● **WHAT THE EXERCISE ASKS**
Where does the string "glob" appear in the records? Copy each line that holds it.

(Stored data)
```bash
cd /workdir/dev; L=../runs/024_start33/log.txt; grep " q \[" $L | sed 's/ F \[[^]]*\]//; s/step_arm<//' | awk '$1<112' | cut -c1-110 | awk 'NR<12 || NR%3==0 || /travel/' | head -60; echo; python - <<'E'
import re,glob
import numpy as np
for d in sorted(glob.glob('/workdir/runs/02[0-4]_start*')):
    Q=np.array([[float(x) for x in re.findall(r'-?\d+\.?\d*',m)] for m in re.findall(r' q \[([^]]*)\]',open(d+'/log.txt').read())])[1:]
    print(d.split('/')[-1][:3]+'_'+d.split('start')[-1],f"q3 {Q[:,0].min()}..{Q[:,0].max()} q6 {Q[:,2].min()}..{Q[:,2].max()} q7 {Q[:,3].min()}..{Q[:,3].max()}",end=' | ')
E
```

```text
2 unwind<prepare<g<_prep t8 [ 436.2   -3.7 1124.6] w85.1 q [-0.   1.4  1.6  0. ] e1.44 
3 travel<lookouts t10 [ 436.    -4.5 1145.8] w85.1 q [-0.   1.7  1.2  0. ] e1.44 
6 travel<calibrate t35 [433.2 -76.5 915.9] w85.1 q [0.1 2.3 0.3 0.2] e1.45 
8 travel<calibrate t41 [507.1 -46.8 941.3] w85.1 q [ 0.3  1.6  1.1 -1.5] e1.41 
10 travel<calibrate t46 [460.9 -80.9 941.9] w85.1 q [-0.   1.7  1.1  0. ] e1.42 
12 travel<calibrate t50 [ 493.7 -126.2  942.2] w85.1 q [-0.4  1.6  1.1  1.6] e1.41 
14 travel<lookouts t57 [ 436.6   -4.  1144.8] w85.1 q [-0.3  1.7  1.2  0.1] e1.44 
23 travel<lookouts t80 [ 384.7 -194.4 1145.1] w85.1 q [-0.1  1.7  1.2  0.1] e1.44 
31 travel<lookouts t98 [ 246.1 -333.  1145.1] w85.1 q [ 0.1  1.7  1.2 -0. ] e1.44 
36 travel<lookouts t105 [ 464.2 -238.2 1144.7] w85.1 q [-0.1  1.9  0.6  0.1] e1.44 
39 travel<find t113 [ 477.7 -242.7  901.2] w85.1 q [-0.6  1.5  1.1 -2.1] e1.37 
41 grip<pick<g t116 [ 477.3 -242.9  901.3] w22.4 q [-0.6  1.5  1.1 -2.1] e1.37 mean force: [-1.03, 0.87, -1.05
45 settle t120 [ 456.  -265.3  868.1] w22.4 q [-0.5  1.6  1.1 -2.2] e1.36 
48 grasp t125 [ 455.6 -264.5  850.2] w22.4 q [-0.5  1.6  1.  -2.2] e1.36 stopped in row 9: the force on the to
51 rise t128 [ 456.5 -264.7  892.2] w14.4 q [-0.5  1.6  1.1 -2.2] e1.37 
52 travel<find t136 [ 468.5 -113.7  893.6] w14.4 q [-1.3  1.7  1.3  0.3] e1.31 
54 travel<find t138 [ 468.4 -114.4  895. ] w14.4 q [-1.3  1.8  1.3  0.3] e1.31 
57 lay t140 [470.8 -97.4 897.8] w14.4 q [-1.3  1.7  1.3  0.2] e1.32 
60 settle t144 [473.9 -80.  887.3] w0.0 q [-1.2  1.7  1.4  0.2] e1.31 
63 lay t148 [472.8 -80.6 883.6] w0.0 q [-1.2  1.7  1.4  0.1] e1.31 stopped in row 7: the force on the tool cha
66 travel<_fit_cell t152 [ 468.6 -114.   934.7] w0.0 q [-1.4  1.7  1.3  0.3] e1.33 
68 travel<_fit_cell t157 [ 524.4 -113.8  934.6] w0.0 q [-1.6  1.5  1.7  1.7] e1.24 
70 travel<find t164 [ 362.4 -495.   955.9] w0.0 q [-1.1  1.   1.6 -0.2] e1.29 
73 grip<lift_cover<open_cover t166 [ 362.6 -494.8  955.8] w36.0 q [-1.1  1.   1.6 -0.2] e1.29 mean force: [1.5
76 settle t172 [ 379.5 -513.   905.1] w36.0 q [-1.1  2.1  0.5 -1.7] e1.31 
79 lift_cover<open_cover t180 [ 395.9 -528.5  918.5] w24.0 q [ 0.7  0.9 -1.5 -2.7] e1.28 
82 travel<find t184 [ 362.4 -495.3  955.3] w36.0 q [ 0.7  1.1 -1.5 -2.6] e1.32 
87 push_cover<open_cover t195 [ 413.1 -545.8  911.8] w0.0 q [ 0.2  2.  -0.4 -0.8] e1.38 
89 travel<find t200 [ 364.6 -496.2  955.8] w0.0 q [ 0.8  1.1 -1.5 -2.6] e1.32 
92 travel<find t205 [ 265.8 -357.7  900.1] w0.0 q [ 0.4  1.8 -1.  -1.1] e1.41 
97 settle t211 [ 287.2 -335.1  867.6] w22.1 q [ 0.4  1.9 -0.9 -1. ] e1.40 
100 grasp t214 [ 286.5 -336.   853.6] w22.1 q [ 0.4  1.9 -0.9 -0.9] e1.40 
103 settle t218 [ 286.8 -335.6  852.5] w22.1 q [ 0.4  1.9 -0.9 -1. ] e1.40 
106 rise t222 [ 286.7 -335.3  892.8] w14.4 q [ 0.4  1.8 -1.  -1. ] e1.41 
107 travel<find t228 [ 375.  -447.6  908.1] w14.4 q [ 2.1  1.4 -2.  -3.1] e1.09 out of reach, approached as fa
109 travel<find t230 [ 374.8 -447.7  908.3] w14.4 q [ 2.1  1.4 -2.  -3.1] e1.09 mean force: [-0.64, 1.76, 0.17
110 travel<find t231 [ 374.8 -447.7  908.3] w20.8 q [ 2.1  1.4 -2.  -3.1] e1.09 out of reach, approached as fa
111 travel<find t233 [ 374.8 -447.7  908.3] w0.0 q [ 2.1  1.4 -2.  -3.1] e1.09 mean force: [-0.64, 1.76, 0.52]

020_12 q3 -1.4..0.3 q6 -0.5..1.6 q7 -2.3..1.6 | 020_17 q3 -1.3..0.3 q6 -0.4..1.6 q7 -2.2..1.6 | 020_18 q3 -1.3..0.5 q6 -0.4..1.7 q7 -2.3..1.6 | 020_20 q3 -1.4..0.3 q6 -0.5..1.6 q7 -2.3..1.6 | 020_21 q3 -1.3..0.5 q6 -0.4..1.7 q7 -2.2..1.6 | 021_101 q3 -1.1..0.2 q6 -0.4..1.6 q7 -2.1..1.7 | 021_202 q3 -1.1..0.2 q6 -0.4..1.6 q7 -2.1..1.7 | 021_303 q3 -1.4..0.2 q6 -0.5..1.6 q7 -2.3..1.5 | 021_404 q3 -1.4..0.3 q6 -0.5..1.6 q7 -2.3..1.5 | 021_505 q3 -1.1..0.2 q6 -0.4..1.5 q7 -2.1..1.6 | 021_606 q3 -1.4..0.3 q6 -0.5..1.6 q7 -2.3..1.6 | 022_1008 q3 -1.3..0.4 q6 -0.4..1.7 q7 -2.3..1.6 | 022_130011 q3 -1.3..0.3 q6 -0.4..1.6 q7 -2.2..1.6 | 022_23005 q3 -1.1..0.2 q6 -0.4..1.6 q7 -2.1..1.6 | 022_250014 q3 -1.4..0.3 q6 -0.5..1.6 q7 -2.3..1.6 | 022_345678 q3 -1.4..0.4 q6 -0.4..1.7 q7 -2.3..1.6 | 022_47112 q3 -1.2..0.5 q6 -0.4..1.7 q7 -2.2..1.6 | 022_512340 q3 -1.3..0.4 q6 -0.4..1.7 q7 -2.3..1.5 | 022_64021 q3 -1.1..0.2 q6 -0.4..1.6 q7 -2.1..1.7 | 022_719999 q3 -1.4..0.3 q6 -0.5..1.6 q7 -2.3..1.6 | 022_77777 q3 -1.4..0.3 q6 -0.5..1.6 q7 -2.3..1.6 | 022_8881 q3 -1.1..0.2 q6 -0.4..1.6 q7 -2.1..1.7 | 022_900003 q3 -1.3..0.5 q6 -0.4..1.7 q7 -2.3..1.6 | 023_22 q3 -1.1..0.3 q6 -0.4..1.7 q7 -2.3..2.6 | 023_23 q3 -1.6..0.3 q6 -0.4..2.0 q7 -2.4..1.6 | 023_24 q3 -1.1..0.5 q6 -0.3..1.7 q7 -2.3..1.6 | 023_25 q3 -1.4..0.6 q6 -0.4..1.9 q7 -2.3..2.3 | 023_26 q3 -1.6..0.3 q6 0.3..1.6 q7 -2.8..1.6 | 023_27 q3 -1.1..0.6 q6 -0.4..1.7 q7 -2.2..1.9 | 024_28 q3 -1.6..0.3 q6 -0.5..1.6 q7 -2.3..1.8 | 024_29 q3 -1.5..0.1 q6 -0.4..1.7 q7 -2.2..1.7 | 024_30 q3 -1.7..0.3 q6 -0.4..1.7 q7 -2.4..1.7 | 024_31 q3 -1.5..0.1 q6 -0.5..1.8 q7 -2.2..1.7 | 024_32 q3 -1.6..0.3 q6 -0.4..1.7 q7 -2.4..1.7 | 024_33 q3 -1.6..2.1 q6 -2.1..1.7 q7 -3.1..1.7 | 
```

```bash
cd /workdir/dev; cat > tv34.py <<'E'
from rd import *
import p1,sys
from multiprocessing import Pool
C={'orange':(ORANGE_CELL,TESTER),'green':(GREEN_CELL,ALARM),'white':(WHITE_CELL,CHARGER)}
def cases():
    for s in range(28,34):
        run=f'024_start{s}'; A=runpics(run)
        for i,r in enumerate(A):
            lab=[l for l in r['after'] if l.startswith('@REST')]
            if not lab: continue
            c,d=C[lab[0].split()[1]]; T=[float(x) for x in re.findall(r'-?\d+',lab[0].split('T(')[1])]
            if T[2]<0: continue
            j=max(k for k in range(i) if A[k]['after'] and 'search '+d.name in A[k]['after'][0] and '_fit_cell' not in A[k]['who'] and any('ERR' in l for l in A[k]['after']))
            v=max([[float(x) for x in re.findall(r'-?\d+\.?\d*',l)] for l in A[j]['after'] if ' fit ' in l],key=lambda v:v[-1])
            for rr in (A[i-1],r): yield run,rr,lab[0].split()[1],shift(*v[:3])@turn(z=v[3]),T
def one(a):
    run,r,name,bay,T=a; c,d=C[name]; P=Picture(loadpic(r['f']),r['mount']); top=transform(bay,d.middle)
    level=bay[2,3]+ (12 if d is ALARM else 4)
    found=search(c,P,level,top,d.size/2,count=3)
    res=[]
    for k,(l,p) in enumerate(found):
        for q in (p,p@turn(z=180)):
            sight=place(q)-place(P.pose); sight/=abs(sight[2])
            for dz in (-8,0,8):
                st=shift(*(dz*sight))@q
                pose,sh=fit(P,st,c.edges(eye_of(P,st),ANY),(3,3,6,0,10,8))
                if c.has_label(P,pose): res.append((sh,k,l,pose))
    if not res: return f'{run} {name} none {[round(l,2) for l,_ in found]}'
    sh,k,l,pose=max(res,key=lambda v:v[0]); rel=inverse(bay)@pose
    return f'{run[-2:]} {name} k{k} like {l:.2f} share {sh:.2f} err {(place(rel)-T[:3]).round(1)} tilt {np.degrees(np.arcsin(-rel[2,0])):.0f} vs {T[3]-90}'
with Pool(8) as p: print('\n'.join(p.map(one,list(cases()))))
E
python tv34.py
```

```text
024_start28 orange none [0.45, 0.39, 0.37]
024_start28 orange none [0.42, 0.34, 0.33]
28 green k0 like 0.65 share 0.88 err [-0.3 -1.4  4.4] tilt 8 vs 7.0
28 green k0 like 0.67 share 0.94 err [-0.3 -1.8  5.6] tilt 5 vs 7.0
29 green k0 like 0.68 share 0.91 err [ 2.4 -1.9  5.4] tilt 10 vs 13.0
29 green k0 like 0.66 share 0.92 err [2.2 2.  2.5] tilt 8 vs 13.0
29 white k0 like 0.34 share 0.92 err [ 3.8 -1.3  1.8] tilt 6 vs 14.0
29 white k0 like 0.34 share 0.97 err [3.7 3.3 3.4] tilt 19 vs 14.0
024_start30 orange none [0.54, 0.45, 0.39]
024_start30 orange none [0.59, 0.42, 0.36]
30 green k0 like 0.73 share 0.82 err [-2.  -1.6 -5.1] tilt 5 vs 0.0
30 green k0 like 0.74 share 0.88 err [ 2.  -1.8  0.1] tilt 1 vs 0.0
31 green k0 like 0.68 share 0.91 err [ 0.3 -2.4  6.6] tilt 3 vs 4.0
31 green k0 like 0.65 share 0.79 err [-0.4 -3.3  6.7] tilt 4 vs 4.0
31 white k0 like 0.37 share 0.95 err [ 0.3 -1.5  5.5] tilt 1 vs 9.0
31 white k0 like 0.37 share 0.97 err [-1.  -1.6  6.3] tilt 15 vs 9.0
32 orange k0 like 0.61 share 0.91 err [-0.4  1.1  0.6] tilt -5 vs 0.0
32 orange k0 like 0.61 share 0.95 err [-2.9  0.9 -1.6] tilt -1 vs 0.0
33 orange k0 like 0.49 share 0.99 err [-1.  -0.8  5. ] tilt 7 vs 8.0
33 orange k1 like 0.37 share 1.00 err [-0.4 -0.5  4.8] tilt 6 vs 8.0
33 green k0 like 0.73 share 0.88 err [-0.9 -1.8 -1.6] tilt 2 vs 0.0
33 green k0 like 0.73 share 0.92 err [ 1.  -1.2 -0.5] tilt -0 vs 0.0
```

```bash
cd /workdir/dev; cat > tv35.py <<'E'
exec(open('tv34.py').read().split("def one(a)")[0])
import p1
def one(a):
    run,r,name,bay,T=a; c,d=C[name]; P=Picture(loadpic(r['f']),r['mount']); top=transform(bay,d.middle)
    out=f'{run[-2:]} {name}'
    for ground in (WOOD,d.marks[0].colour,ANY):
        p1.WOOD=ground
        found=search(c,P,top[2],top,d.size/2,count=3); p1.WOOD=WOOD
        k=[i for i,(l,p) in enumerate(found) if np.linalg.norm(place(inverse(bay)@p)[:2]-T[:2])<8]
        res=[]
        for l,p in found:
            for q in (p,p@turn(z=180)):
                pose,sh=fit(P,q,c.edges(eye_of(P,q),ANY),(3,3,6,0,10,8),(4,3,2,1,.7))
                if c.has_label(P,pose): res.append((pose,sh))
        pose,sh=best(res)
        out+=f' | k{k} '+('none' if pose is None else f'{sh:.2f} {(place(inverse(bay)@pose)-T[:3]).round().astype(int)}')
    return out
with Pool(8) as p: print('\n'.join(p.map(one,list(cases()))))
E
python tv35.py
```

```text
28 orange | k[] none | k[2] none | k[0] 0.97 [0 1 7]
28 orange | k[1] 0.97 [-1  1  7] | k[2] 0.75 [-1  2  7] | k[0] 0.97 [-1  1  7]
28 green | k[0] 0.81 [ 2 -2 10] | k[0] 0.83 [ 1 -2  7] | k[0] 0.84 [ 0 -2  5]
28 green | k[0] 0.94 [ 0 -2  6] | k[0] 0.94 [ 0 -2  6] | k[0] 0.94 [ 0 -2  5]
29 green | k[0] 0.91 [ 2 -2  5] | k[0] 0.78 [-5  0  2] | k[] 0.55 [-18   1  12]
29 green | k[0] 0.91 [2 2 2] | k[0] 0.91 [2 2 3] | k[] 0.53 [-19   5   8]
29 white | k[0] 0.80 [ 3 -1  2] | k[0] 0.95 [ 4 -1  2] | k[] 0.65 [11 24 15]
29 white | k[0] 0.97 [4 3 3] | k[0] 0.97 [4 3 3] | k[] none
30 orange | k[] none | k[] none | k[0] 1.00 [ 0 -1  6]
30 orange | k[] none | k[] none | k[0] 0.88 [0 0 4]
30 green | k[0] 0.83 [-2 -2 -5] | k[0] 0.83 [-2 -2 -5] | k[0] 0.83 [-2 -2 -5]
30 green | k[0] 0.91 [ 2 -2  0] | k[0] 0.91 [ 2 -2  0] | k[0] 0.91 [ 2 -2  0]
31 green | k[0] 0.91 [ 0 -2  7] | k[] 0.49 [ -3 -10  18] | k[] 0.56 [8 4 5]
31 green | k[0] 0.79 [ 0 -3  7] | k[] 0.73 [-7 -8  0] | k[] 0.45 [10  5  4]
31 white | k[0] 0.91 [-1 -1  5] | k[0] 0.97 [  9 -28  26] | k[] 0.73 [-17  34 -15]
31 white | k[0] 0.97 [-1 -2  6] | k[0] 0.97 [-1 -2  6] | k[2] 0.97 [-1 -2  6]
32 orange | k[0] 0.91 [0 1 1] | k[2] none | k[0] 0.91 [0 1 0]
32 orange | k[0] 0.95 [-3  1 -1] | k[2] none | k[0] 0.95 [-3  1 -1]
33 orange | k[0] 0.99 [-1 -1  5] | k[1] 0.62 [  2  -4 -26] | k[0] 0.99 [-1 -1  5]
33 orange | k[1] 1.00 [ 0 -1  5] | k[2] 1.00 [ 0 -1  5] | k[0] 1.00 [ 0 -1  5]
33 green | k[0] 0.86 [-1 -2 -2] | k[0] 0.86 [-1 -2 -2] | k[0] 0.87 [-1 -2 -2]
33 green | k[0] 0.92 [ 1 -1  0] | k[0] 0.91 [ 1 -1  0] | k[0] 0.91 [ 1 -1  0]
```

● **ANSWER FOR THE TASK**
import re,glob
for d in sorted(glob.glob('/workdir/runs/02[0-4]_start*')):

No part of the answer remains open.